Я допустил просчет на двух фронтах, папа…
Кого теперь волнует, получилось у него или нет.
Если бы я кичился своим рабочим происхождением, а не скрывал его и не тратил всю стипендию на дорогие тряпки, тогда профсоюз за меня вступился бы. Или если бы я хоть палец о палец ударил бы, чтобы свести дружбу с нужными людьми… Но все дело в том, что я с самого начала уткнулся носом в землю, записал себя в неудачники.
Моррис восхищался собой и втайне подумывал, что будущий биограф с особой теплотой опишет, как он возродился к жизни после этого казалось бы смертельного удара. Его вышибли всего за две недели до выпускных экзаменов, когда ему уже твердо пообещали место в аспирантуре. Само собой разумеется, на университетской карьере пришлось поставить крест. И все же он ни на минуту не потерял самообладания. Отчасти спокойствие объяснялось пониманием, что он на правильном пути. А кроме того, Моррис тогда увлекался поздним Лоуренсом[20] с его радикальным индивидуализмом.
После изгнания из университета можно было помириться с отцом и начать все заново. Он нашел бы работу и опять стал бы пробиваться наверх. На его стороне – молодость и упорство, да и на университете свет клином не сошелся, вряд ли аспирант живет как король. А ведь там могли бы сделать для него исключение. Победа – это состояние души, твердил себе Моррис, волоча чемоданы по унылой Санбим-роуд, над которой медом разливалось майское рассветное солнце.
Почему же ему никто не предложил работу? Почему никто не пригрел его? Непостижимо. Пусть его вышвырнули из Кембриджа, но ведь у него уже имелась степень бакалавра с отличием. Он же благоразумно помалкивал о своем исключении. В письмах он соловьем разливался о том, что неудовлетворен университетским болотом, что его энергия требует больших просторов. Письма, по всей вероятности, делали свое дело, поскольку его неизменно приглашали на интервью. А после первого собеседования, как правило, вызывали на второе, но когда он оказывался с глазу на глаз с человеком, принимающим окончательное решение, каждый раз случалась осечка. Почему? Моррису казалось, что он отлично подает себя: он вежлив, но не подобострастен; демонстрирует честолюбие, но без намека на заносчивость; уважителен и в меру остроумен. Что же в нем не так? Изо дня в день Моррис вглядывался в большое зеркало на дверце гардероба, пытаясь отыскать в себе хоть намек на изъян. Ничего. Темный костюм, строгий галстук, светлые волосы аккуратно уложены над высоким лбом. Само совершенство.

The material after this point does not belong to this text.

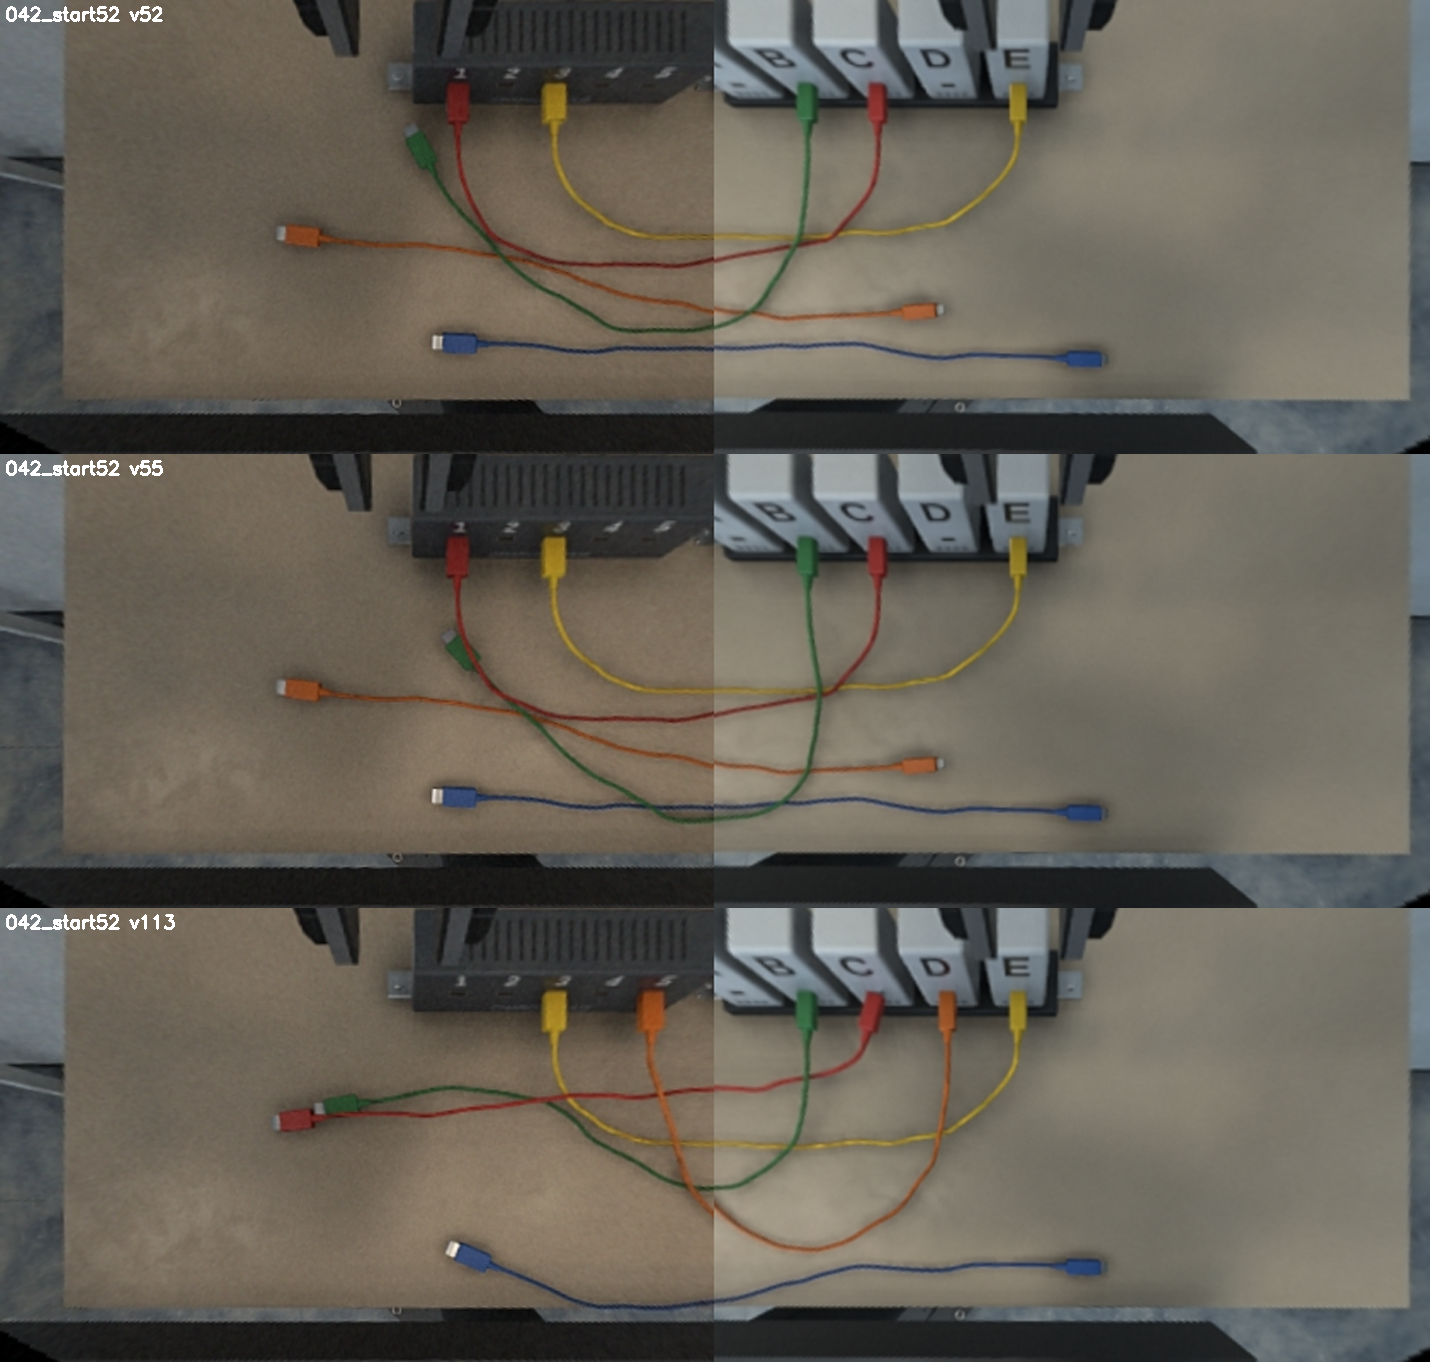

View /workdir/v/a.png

Глядя на свое отражение, он рассказывал ему о себе, сдержанно и одновременно задушевно излагал биографию, методично записывая все на диктофон. Почему он хочет получить это место? О, ему кажется, что он обладает качествами, которые… Моррис заглядывал себе в глаза и видел недюжинную силу, никогда не выплескивавшуюся за рамки принятых условностей. Что еще им нужно? Ладно, пусть его глаза слишком близко посажены, а нос чуть острее, чем хотелось бы, но он-то тут ни при чем. К тому же, сейчас мода на «реалистичный» тип – если посмотреть на парней с «Би-Би-Си», так можно подумать, будто они поголовно страдают фурункулезом, никогда не причесываются и с детства не чистили ушей, однако никого это не волнует. Может, у него слишком просторечный выговор? Значит, надо исправить. И Моррис исправил. Впустую. А может, у него недостаточно просторечный выговор? Может, его речь звучит несколько манерно, а должна быть обыденной? Демонстрировать, так сказать, близость к сохе. Значит, возвращаем простецкие словечки.